A inteligência artificial deixou de ser apenas um “Google mais moderno” para se tornar uma aliada prática na rotina profissional. A nova tendência do mercado, chamada de força de trabalho agêntica, transforma a tecnologia em um assistente que realmente coloca a mão na massa.
Em vez de apenas responder perguntas, esses agentes conseguem receber ordens por áudio, analisar planilhas complexas e resolver burocracias diretamente em ferramentas que você já usa, como WhatsApp ou Slack. Segundo o Gartner, até o final de 2026, 40% das grandes empresas globais já estarão usando essa tecnologia para otimizar o dia a dia.
Como a tecnologia agêntica muda sua rotina na prática
A grande vantagem dessa inovação é a capacidade de agir de forma autônoma.
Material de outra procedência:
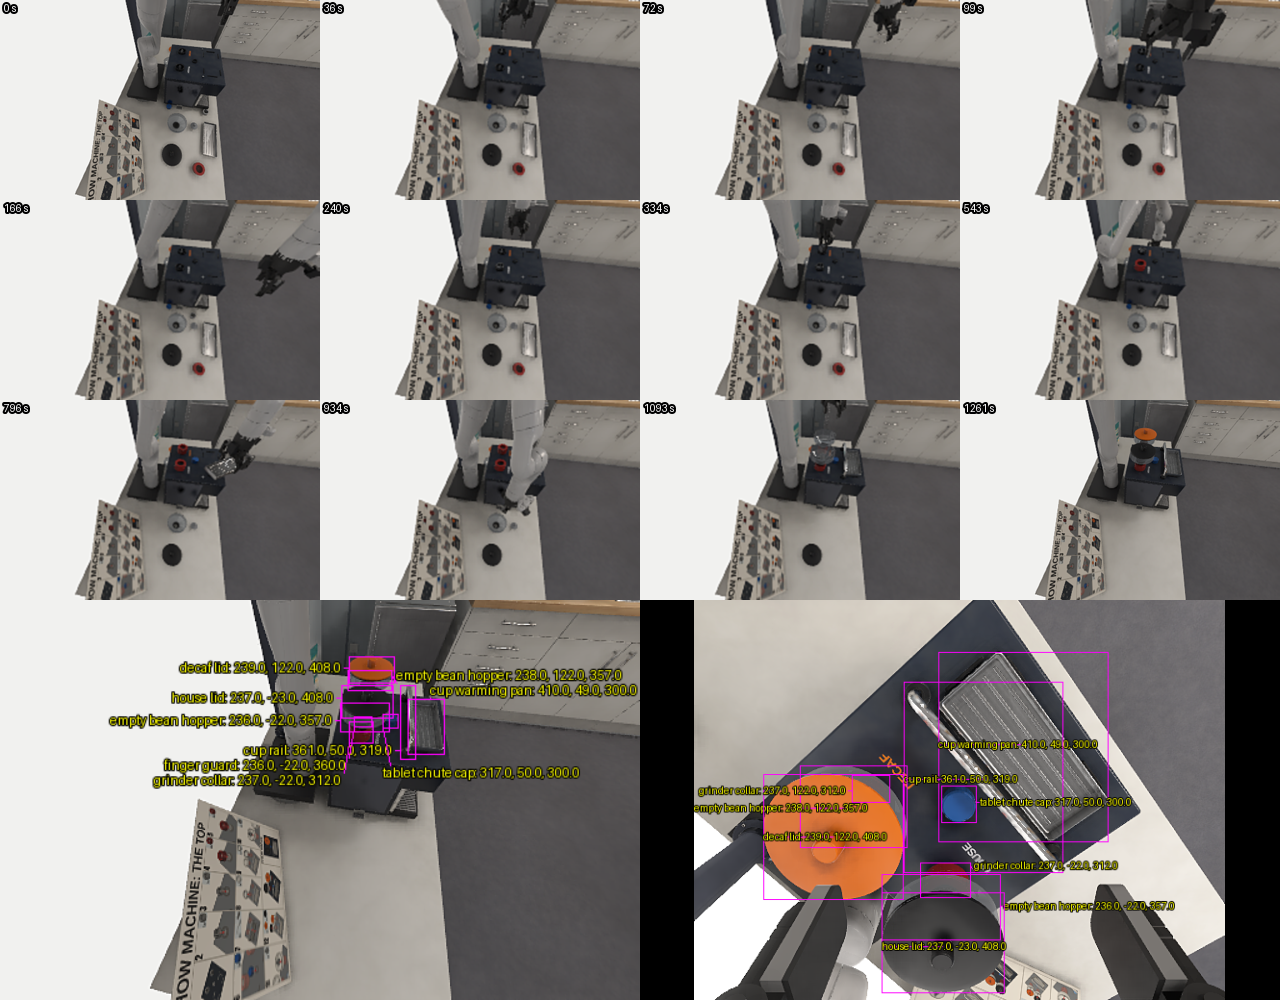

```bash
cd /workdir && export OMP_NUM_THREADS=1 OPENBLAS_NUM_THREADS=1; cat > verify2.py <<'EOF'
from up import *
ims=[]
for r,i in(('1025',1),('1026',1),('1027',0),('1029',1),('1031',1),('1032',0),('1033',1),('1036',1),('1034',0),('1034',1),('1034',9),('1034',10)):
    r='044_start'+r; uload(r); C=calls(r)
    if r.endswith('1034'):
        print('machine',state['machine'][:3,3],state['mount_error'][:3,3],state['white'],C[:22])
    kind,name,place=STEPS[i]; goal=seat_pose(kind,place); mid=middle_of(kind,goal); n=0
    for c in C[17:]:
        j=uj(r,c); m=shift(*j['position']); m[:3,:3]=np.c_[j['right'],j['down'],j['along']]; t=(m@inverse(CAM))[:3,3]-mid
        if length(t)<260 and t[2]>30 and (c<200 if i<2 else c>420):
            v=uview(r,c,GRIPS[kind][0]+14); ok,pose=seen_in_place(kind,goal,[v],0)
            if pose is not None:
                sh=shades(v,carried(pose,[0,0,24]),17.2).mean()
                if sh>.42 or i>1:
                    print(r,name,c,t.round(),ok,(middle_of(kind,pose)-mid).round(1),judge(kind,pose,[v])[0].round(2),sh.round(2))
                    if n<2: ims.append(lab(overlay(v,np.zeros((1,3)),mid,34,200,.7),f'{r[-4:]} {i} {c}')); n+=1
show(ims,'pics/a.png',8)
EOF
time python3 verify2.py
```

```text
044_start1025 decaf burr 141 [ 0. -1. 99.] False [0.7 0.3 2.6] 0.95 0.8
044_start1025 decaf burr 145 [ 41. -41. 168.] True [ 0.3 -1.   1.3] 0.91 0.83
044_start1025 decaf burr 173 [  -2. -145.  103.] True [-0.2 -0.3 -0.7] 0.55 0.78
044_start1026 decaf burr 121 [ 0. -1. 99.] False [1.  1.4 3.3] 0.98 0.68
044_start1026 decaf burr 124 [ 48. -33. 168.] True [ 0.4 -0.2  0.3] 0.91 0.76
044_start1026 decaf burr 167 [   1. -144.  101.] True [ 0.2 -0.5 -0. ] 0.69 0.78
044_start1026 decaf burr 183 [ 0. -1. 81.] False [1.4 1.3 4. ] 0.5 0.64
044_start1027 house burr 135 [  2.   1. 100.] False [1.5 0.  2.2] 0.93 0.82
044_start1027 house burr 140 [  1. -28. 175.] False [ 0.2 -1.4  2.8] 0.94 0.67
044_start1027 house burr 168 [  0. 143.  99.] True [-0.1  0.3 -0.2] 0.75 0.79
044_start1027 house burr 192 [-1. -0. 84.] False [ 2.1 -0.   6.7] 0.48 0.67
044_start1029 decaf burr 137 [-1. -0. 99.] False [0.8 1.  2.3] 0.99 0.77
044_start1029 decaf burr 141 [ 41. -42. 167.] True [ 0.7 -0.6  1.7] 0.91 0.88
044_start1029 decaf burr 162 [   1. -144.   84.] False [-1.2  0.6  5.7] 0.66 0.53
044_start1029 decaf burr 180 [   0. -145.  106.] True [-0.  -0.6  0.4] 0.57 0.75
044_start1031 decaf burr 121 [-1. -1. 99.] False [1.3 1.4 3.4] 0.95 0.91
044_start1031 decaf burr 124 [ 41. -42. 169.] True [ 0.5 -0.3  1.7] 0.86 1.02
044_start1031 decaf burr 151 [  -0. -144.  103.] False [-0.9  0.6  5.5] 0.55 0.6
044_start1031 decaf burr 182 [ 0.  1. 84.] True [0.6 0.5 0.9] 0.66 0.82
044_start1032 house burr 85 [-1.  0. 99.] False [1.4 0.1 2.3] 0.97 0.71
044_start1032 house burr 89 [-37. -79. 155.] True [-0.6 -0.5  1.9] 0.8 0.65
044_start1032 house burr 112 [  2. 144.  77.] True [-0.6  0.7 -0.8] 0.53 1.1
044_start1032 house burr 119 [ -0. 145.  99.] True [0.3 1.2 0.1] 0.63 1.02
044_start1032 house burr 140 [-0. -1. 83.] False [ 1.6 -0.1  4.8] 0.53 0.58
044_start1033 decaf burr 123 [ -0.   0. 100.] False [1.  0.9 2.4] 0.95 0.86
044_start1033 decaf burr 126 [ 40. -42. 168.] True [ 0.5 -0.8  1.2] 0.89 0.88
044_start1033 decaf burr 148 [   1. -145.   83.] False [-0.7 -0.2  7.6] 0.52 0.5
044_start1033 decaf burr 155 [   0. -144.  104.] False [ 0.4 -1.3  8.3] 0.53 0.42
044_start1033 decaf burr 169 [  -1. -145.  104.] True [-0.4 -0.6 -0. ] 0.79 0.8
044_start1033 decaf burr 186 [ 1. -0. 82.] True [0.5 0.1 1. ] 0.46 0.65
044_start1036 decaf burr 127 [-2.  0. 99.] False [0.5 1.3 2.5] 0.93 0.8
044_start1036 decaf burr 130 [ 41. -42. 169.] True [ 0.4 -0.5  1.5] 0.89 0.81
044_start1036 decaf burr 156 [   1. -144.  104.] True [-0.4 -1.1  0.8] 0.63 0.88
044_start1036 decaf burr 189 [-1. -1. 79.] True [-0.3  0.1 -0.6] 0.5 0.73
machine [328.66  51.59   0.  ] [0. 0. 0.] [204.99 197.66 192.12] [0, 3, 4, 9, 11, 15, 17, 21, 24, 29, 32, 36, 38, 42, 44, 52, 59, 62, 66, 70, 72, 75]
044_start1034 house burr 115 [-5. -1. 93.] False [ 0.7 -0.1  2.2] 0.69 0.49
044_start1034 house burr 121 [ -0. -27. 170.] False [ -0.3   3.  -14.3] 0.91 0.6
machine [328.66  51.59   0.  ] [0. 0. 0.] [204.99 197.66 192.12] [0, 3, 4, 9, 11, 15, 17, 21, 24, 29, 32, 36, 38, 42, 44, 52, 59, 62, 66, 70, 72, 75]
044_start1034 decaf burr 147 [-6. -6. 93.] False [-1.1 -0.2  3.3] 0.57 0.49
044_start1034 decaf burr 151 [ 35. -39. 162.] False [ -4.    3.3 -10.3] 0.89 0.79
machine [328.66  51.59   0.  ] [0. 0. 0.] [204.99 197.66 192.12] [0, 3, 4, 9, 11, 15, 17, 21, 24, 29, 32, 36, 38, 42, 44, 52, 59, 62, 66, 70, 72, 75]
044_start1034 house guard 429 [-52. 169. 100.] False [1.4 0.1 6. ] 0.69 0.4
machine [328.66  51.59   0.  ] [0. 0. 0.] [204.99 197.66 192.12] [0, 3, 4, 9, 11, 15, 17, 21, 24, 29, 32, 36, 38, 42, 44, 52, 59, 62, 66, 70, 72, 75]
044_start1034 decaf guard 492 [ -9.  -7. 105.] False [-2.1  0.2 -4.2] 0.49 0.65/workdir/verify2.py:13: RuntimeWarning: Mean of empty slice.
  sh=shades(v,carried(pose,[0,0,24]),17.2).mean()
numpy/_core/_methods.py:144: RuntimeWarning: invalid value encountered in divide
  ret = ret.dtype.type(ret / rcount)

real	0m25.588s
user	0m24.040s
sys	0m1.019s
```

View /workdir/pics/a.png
Diferente dos softwares tradicionais, onde você precisa clicar em dezenas de botões, aqui a interação é baseada na conversa.
- Automação de mensagens: A IA organiza demandas e responde fluxos de comunicação de forma inteligente.
- Gestão financeira: Agentes conseguem conferir notas fiscais e gerar relatórios sem erro humano.
- Fim dos dashboards: Em vez de navegar por menus difíceis, você simplesmente pede o que precisa por texto ou voz.
Para o especialista Elemar Júnior, fundador da eximia.co e consultor de gigantes como Nubank e B3, essa mudança é um caminho sem volta. “Os agentes são entidades que executam tarefas e interagem com as pessoas quase como membros do time. O organograma agora coloca os agentes entre as pessoas e os processos”, explica Elemar Júnior.
O impacto no seu tempo e o limite da máquina
O principal benefício para quem trabalha com grandes volumes de dados ou burocracia é a recuperação do tempo. Relatórios da McKinsey indicam que essa automação pode liberar até 30% da jornada dos gestores, eliminando o “peso morto” de tarefas manuais. Um exemplo prático citado por Elemar Júnior é a Márcia, uma entidade agêntica que já cuida do marketing e controle financeiro em sua empresa.
Apesar da agilidade, o especialista reforça que a tecnologia tem um limite claro. Pesquisas do MIT apontam que, embora a IA realize 90% da execução técnica, a decisão final e a ética devem ser 100% humanas. O foco da “dica de tecnologia” de hoje é usar esses novos agentes para potencializar sua criatividade, deixando a parte repetitiva para os robôs.